Mercado

Santa Catarina bate recorde e exporta 1,24 milhão de toneladas de carnes

Santa Catarina exportou 1,24 milhão de toneladas de carnes em sete meses, com alta em volume e receita puxada por frango e suínos.

20 de agosto de 2026 4 min de leitura
Santa Catarina bate recorde e exporta 1,24 milhão de toneladas de carnes

Santa Catarina alcançou 1,24 milhão de toneladas em exportações de carnes nos primeiros sete meses de 2026, o melhor resultado da série recente. O volume é cerca de 9% maior que o registrado no mesmo período de 2025 e garantiu uma receita de aproximadamente US$ 2,84 bilhões, com aumento superior a 12%. O desempenho reforça o estado como polo estratégico de proteína animal no Brasil.

O que aconteceu

As exportações catarinenses de carnes — com foco em frango e suínos — ganharam tração ao longo de 2026 e atingiram novo recorde no acumulado até julho. O crescimento combinou aumento de volume embarcado com melhora no faturamento em dólar, favorecido pela demanda internacional e por ajustes de preços.

Em julho, os embarques passaram de 186 mil toneladas, gerando cerca de US$ 425 milhões. A carne de frango liderou em quantidade, com algo em torno de 760 mil toneladas exportadas no ano, enquanto a carne suína respondeu por cerca de 437 mil toneladas e teve peso relevante na receita total.

A carne de frango respondeu pela maior parte do volume e apresentou alta próxima de 18% no faturamento, consolidando o produto como carro-chefe da pauta de exportações do estado. Já a carne suína concentrou grande parte da receita, mantendo Santa Catarina na liderança nacional desse segmento, apoiada em status sanitário diferenciado e acesso a mercados exigentes.

Por que importa para o agro

Para o produtor catarinense, o recorde de exportações significa mercado mais firme e maior escoamento da produção, especialmente para suínos e frango. A demanda externa ajuda a sustentar preços em momentos de oferta elevada e reduz a dependência exclusiva do consumo interno, o que é crucial para integradoras, cooperativas e independentes.

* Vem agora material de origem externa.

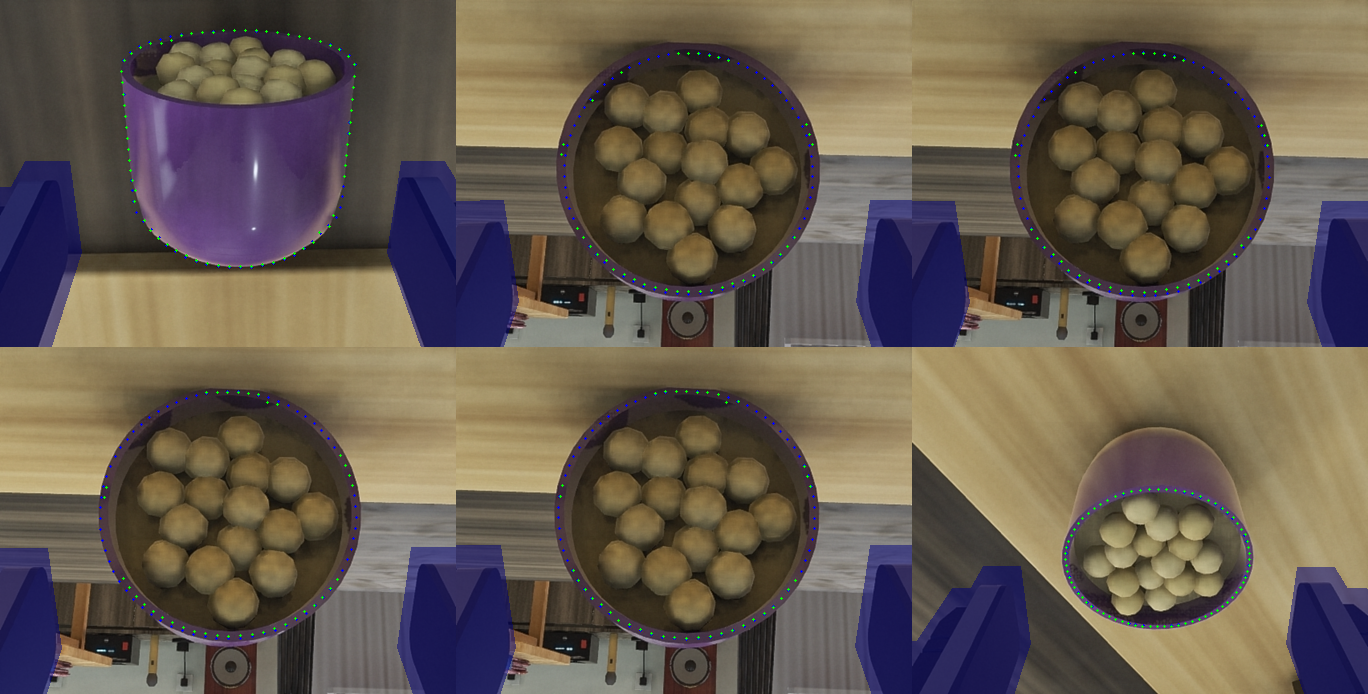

Na cadeia como um todo, o resultado reforça a importância dos investimentos em biosseguridade, sanidade animal e agroindústria. O desempenho positivo cria espaço para novos contratos, amplia a previsibilidade de plantas frigoríficas e encoraja projetos de expansão, mas também eleva a exigência por eficiência produtiva, gestão de custos e adequação às normas de bem-estar e exigências dos importadores.

Dados e contexto

Dados do Ministério do Desenvolvimento, Indústria, Comércio e Serviços (MDIC), sistematizados por instituições estaduais como a Epagri/Cepa e a CIDASC, indicam uma trajetória consistente de crescimento das exportações de carnes catarinenses nos últimos anos.

  • Exportações de carnes no acumulado até julho de 2026: 1,24 milhão de toneladas
  • Crescimento de volume em relação ao mesmo período de 2025: +9%
  • Receita aproximada: US$ 2,84 bilhões
  • Crescimento da receita em relação a 2025: +12,6%
  • Volume exportado em julho: mais de 186 mil toneladas
  • Receita em julho: cerca de US$ 425 milhões
A carne de frango se consolidou como a proteína mais embarcada, com cerca de 760 mil toneladas e faturamento próximo de US$ 1,62 bilhão no período, enquanto a carne suína respondeu por aproximadamente 437 mil toneladas e US$ 1,09 bilhão. Em nível anual, dados recentes da CIDASC e do Observatório Agro Catarinense mostram que Santa Catarina vem batendo recordes desde 2024, com embarques próximos de 2 milhões de toneladas de carnes e receita acima de US$ 4 bilhões.

Esse desempenho está ligado ao status sanitário diferenciado do estado, reconhecido como livre de febre aftosa sem vacinação pelo MAPA e pela Organização Mundial de Saúde Animal (OMSA), o que garante acesso a mercados de maior valor agregado. O perfil exportador é diversificado, com presença forte de destinos como Filipinas, China, Estados Unidos e outros países asiáticos e do Oriente Médio.

O que observar daqui pra frente

Para os próximos meses, o produtor e a indústria devem acompanhar de perto a demanda asiática, a evolução dos custos de ração (milho e soja, acompanhando dados da Conab e do USDA) e eventuais mudanças em barreiras sanitárias ou tarifárias. A continuidade do ritmo atual depende de manutenção do status sanitário, competitividade cambial e desempenho logístico, além da capacidade de a cadeia catarinense ajustar oferta, produtividade e contratos para aproveitar janelas de mercado sem perder margem.